What Stapp is gesturing at is the reality that there is a hierarchy to rights. To the degree we meaningfully participated or consented, Americans gave up privacy to the Patriot Act and NSA during the War on Terror because we decided a certain loss of liberty, in the form of privacy and free movement, was worth the trade for further security of life, these being two of the biggies on the American inalienable rights podium. But privacy, Stapp suggests, is also worth trading for convenience and tangible property and all the other things folded into the pursuit of happiness. There is a hierarchy here.

Rights really are instrumental. But this is because freedom itself is instrumental. Freedom is for something. It is not an end in itself. The Constitution’s Preamble makes this clearer but reflection on the Declaration will get you there too: The state is instrumental to the securing of the rights, duties, privileges, and conditions necessary for the commonwealth and good life. “Life, liberty, and the pursuit of happiness,” like history’s triumvirates, are not a static trio of equals; they condition each other. Liberty is not freedom full stop, but the condition of citizens in a good state.

When it comes to tech policy, then, we will remain at an impasse until our fundamental divides over political ends can be laid out and resolved. Part of the confusion is that the national freedom caucus or libertarian-leaning coalition that so loudly objected to the Patriot Act and similar security state antics in the past has broken apart faced with what are functionally DARPA projects turned into public utilities disguised as private companies. Based on the state of debate, the disguise is very good. 

The folk libertarian—or pioneer American? Perhaps just call her the populist—worries that she might be prevented from living a good life by powers arranged against her; there are ends to which her freedom is aimed, such as a family and health and religious practice, and freedom is that which permits, supports, and protects them.

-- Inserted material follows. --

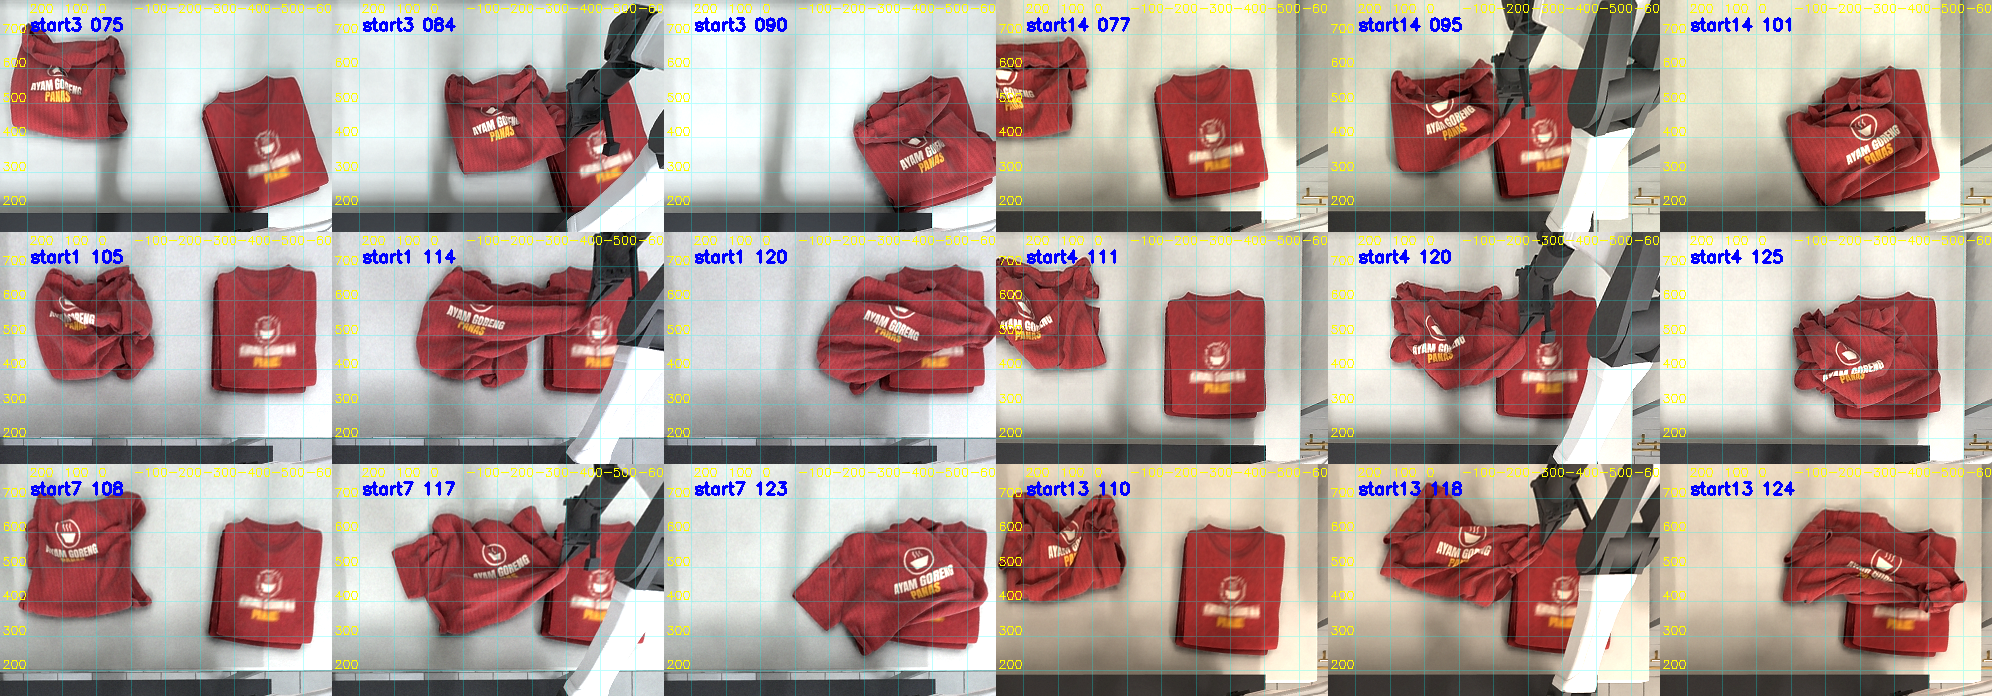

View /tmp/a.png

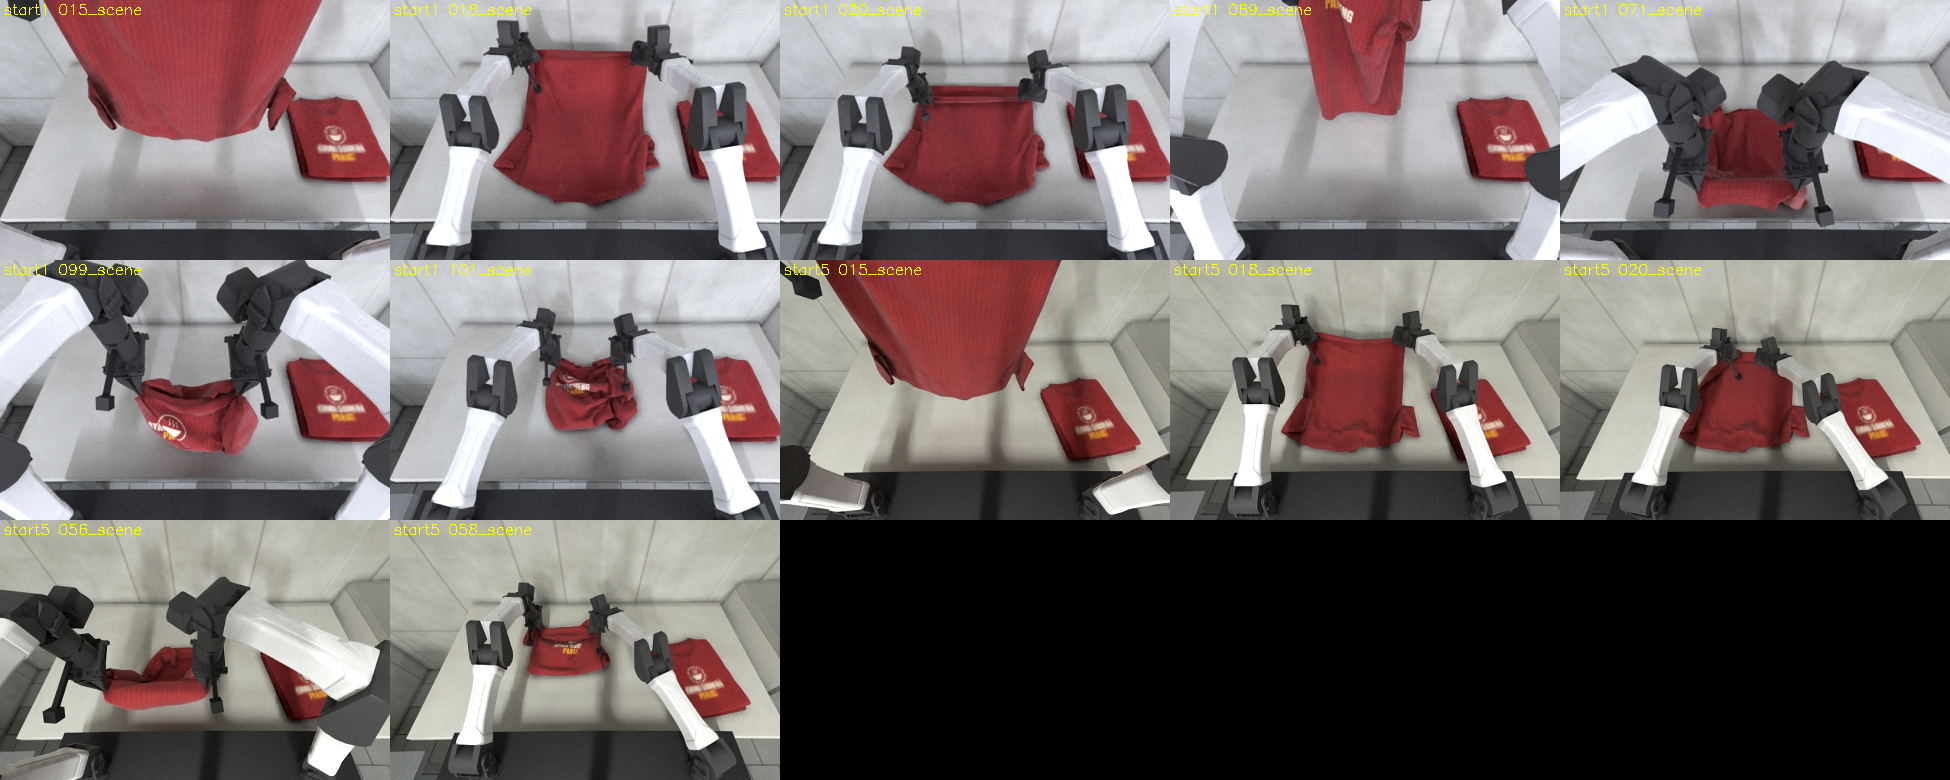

As if by instinct she knows the regime, or the man, is more than badges, guns, and written laws—in a world of cybernetics, distributed command and control, the borders between official agencies, NGOs, and multinationals are as porous as the nation’s. Her fear of tyranny does not distinguish between public and private, government and business, and so the populist makes a virtue of what some would call ideological inconsistency, for she will happily try to use local and national, corporate and political power alike to counter whatever she sees as an attack on a life worth living. 

Meanwhile, the elite libertarian of think tanks and industry astroturf, the ideological liberal—because she believes in freedom as an end in itself, and has made a binary distinction between the public and the private—sputters at the populist’s lack of principles. The free man is to this sort of libertarian what the monarch is to the monarchist. The libertarian believes in the free man as a matter of faith, seeks to emulate him in her pursuit of self-actualization, but she is not free, fulfilling fundamental human ends without regard for all the controls and influences that condition everyone else’s existence, and that is why she is a libertarian. In all her multiplication of choices, in all her deference to the supposed aggregate choices of others revealed by a supposedly free market (never free enough, however—epicycles abound), and her refusal to see power’s increasing indistinction, she condemns the common person, especially the populist, her folksy fellow “libertarian,” to be cut off more and more from the sort of freedom that leads to a life, public and private, worth living. 

With concerns about domestic “extremism” expanding the War on Terror at home, the Biden administration seems set on giving us plenty of opportunities to get the old freedom-loving gang back together on the legal front. But Big Tech is a part of that machine, and American Compass’s Wells King is right: The more convenient they become for us as individuals, the threat the algorithms pose to our political life together will only grow.